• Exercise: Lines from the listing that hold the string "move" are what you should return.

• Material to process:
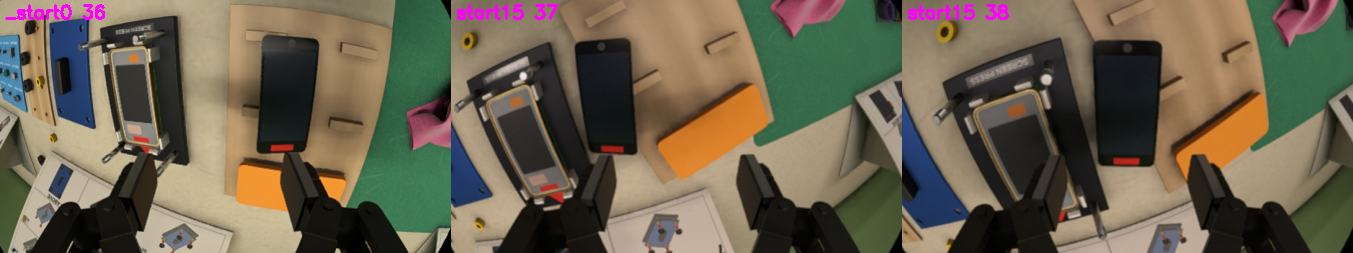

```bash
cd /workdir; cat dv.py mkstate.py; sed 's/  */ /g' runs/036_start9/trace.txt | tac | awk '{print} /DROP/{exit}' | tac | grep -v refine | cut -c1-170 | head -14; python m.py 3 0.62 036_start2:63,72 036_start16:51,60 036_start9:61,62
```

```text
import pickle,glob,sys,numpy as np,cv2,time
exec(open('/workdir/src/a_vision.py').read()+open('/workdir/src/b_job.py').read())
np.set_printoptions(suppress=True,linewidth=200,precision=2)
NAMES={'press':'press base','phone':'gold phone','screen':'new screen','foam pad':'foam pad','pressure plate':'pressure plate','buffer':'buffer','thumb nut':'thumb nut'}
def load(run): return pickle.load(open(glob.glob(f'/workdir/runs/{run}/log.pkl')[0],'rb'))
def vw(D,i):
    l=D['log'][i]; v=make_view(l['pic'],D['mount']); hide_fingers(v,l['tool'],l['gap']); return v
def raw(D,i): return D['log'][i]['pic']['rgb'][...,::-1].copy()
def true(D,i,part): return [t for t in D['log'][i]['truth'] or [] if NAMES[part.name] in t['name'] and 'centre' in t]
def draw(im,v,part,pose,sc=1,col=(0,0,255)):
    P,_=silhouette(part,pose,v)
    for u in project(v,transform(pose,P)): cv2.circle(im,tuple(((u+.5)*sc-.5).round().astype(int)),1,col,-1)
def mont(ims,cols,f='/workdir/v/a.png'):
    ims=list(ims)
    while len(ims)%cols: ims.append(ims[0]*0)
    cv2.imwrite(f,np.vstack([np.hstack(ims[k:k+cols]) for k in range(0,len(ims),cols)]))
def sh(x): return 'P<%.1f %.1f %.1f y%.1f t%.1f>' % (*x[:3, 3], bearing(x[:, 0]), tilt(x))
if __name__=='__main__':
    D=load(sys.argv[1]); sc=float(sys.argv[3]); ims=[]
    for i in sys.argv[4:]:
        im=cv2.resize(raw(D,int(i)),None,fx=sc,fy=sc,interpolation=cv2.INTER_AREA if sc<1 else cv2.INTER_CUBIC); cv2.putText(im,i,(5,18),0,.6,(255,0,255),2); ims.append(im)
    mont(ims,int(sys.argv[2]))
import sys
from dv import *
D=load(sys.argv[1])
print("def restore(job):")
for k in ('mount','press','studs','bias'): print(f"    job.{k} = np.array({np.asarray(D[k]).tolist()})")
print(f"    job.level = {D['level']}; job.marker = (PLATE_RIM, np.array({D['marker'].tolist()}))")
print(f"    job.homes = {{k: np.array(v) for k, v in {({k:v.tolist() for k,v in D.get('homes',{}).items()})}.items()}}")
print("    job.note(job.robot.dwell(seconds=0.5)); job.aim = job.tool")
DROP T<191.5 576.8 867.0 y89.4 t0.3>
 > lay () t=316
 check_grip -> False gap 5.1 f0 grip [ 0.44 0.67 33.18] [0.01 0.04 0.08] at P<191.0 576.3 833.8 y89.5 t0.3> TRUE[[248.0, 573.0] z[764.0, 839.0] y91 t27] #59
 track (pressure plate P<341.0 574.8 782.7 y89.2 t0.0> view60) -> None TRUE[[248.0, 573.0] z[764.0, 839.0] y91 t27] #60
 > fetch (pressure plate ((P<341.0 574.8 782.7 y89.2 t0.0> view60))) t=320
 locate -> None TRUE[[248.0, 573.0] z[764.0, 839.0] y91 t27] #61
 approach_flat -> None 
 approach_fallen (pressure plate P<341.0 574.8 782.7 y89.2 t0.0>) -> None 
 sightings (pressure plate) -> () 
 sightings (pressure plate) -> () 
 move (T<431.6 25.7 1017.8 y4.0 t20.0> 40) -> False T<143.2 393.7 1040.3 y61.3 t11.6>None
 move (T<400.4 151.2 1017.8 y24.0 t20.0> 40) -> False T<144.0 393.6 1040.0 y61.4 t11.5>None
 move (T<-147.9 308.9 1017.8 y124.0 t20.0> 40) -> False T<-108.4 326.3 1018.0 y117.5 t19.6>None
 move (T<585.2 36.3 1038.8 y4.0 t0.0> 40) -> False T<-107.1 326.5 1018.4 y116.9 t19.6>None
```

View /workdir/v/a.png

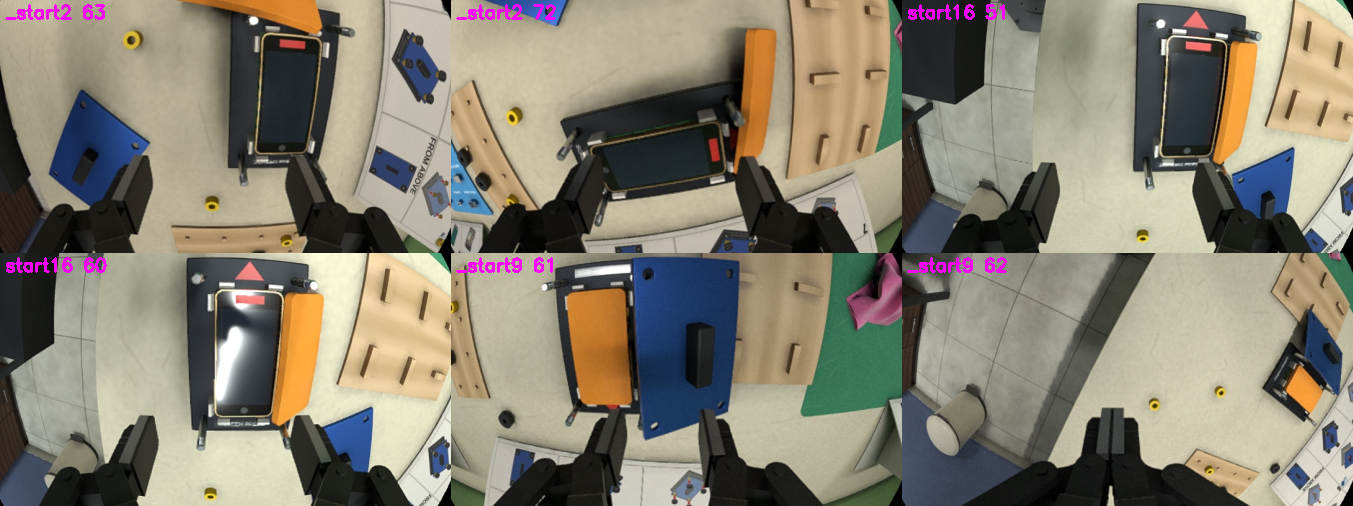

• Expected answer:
 move (T<431.6 25.7 1017.8 y4.0 t20.0> 40) -> False T<143.2 393.7 1040.3 y61.3 t11.6>None
 move (T<400.4 151.2 1017.8 y24.0 t20.0> 40) -> False T<144.0 393.6 1040.0 y61.4 t11.5>None
 move (T<-147.9 308.9 1017.8 y124.0 t20.0> 40) -> False T<-108.4 326.3 1018.0 y117.5 t19.6>None
 move (T<585.2 36.3 1038.8 y4.0 t0.0> 40) -> False T<-107.1 326.5 1018.4 y116.9 t19.6>None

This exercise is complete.